Information regarding the cotYZ operon can be found on the following databases: SubtiWiki, DBTBS.
The encoded protein CotY is a spore coat protein of B. subtilis, which is able to form endospores. CotY is located in the crust, the outermost spore layer, and has been shown to be well suited for protein immobilization (McKenney et al. 2013, Bartels et al. 2018, Lin et al. 2020).
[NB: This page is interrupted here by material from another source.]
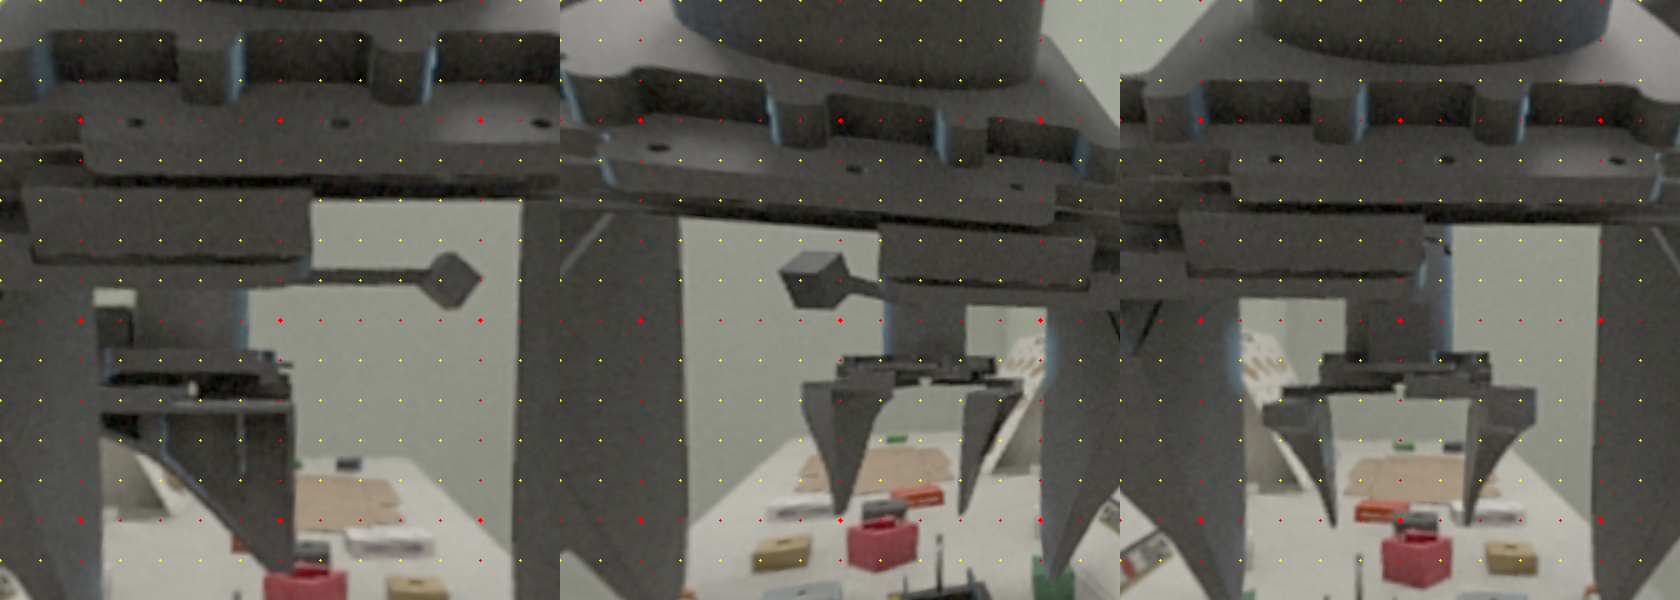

This part has been designed for the construction of fusion proteins, expecially for spore surface diplay. As this part contains a stop codon, it is only suited for N-terminal fusions. N-terminal fusions provided higher reporter signals than C-terminal fusions when working with sfGFP (Bartels et al. 2018).
CotY only served for design purposes of the TU Dresden iGEM 2024 Team and was required for the construction of composite parts (see Contribution page).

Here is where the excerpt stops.